Pengamat maritim dan pertahanan Connie Rahakundini Bakrie (Dosen FISIP UI) mengulang peryataan beberapa pihak yakni, “Menteri Perhubungan Freddy Numberi mengatakan total ganti rugi pencemaran laut Timor mencapai US$5 juta. Di sisi lain, Menteri Kelautan dan Perikanan Fadel Muhammad mencapai US$10 juta sementara Gubernur NTB menyatakan jumlah total kerugian US$700 juta. Kemudian pendataan dari tim nasional justru “turun” hingga Rp247 juta. (media Indonesia, “Pemerintah Lupakan Kepentingan Strategis”, 29 Juli 2010)
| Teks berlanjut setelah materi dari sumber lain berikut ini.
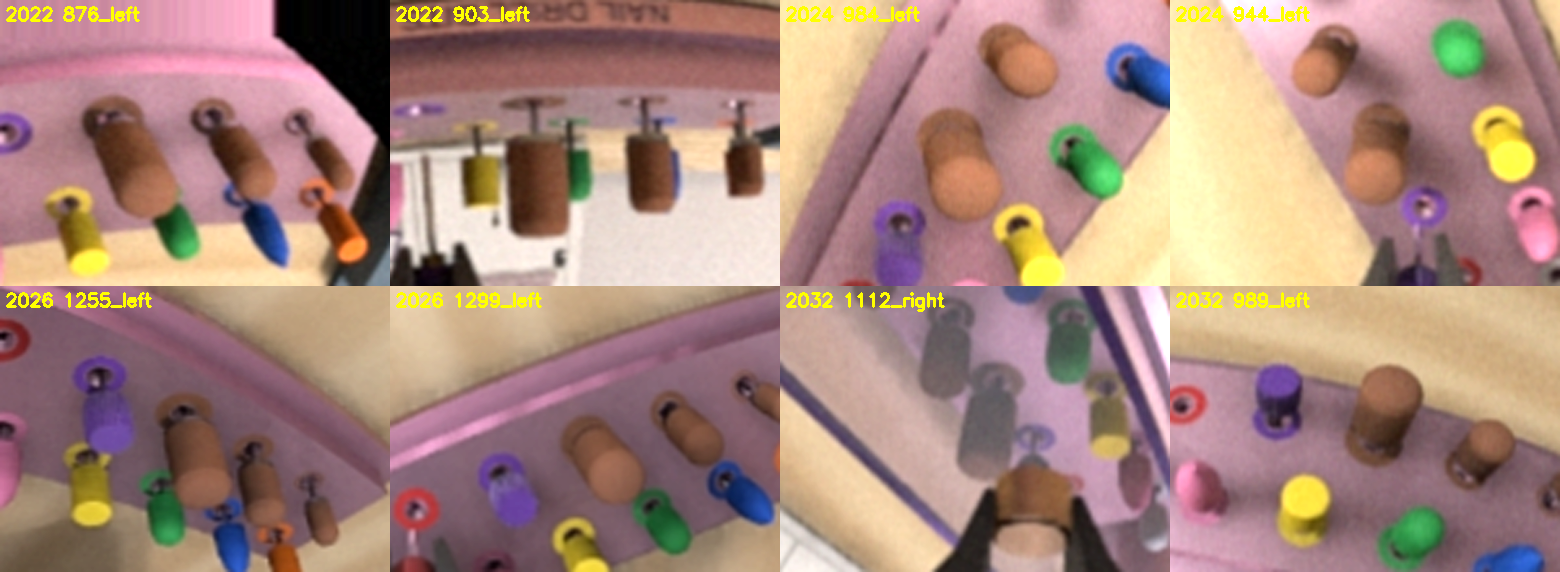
Pencemaran Laut Timor digubah jadi lagu
Sabtu, 11 Februari 2012 11:29 WIB (Antara-Warta Bumi)

Kupang (ANTARA News) – Pencemaran minyak di Laut Timor akibat meledaknya sumur minyak Montara di Blok Atlas Barat Laut Timor pada 21 Agustus 2009, telah dipoles menjadi sebuah lagu oleh pemerhati masalah Laut Timor, Ferdi Tanoni.

“Gubahan lagu ini sebagai bentuk ungkapan dan rintihan hati masyarakat Nusa Tenggara Timur atas tragedi pencemaran yang hingga kini tak kunjung terselesaikan oleh Pemerintah Indonesia dan Australia,” kata Tanoni yang juga Ketua Yayasan Peduli Timor Barat (YPTB) di Kupang, Sabtu.
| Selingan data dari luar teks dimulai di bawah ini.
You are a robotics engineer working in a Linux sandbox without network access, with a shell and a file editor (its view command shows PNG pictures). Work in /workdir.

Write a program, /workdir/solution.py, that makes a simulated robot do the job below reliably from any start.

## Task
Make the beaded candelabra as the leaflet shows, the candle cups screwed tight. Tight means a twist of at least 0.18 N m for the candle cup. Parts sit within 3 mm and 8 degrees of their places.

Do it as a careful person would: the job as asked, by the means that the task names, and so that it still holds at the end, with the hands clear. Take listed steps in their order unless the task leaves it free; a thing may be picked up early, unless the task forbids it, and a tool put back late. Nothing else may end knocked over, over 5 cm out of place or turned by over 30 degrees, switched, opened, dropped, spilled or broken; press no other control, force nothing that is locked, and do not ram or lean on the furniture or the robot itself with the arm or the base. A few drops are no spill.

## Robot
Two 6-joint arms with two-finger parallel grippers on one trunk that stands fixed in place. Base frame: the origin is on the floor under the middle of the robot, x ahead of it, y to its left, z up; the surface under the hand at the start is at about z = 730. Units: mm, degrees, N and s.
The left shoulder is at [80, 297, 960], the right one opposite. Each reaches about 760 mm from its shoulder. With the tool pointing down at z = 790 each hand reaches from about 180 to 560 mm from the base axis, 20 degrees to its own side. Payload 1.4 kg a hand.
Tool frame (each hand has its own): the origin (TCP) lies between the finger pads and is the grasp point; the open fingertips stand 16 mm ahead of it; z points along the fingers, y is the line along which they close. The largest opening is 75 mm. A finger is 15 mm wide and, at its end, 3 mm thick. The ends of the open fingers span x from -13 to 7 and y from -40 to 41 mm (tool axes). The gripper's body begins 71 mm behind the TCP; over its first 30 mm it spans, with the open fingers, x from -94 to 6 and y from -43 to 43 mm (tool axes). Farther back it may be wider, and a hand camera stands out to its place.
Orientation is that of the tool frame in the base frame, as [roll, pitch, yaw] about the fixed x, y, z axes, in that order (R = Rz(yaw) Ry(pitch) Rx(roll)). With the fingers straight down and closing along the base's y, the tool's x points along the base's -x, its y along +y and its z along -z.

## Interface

Ia menjelaskan, lagu rintihan yang diberi judul “Beta Laut Timor” itu akan mengupas pula seluruh permasalahan yang terjadi di Laut Timor, seperti batas laut antara Indonesia-Australia-Timor Leste yang hingga kini belum juga tuntas setelah Timor Timur menyatakan merdeka melalui referendum pada Agustus 1999.

Tanoni yang juga mantan agen imigrasi Kedutaan Besar Australia itu mengatakan ada beberapa lirik lagu tersebut mengisahkan pula tentang kandungan mineral di Laut Timor yang sering dieksploitasi secara ilegal oleh pihak asing.

Penulis buku “Skandal Laut Timor, Sebuah Barter Ekonomi Politik Canberra-Jakarta” itu menambahkan album “Beta Laut Timor” akan diluncurkan pada awal Maret 2012, bertepatan dengan pelaksanaan seminar internasional tentang Pencemaran Laut Timor di Jakarta.

“Tembang perdana lagu ini akan dinyanyikan oleh Ebiet G Ade, salah seorang penyanyi lagu-lagu rakyat Indonesia. Kami sedang berupaya melakukan pendekatan dengan Ebiet G Ade untuk melantunkan tembang tersebut,” katanya.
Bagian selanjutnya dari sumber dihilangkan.